Healthcare leaders have begun to digest the Office of the National Coordinator for Health IT’s recently proposed HTI-2 interoperability rule, and many have offered their reaction to its various components.

While most see the proposed rule as a conduit for improving health information exchange between providers, public health agencies and payers through standards-based APIs, others still see significant work to be done on issues such as documentation requirements and data sharing via the Trusted Exchange Framework and Common Agreement, or TEFCA.

Patient-centered goals
To further interoperability and drive nationwide health information sharing, ONC published the Health Data, Technology, and Interoperability: Patient Engagement, Information Sharing and Public Health Interoperability proposed rule for public comment on July 10.

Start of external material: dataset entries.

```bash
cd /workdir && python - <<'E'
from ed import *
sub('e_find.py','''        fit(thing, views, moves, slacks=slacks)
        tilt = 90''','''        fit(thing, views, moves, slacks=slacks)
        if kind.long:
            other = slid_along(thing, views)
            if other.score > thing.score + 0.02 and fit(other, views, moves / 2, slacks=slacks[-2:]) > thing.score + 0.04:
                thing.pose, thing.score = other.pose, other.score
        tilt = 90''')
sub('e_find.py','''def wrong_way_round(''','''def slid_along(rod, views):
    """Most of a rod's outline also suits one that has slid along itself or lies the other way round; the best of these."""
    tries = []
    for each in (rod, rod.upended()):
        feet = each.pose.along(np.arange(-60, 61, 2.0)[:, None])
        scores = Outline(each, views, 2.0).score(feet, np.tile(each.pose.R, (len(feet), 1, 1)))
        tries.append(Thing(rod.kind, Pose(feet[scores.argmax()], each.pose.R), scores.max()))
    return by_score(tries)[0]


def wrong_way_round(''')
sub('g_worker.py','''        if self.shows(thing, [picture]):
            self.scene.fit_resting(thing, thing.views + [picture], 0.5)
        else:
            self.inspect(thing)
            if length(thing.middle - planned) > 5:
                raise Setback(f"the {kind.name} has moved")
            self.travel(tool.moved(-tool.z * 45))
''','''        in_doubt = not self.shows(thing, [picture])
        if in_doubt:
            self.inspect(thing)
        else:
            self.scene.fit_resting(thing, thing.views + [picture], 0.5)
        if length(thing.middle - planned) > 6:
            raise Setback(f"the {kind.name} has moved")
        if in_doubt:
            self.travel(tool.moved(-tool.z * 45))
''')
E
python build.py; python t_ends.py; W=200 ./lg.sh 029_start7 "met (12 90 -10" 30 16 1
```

The HTI-2 proposed rule is a set of standards and guidelines that could tackle key interoperability obstacles, including standardization, data quality, security issues and accessibility, according to Tim Price, chief product officer at Infermedica, a global digital health company.

“While the HTI-2 proposed rule addresses some gaps in public health infrastructure related to interoperability and streamlining data exchange, work remains in these areas,” he said in a statement to Healthcare IT News. “Overcoming the challenges of seamlessly exchanging health data involves tackling obstacles such as standardization, data quality, security issues, and accessibility.

“The potential of interoperability to streamline patient care, spur innovation and advance medical research is clear,” he added. “Addressing these challenges is essential for achieving a healthcare system that is truly patient-centered and efficient.”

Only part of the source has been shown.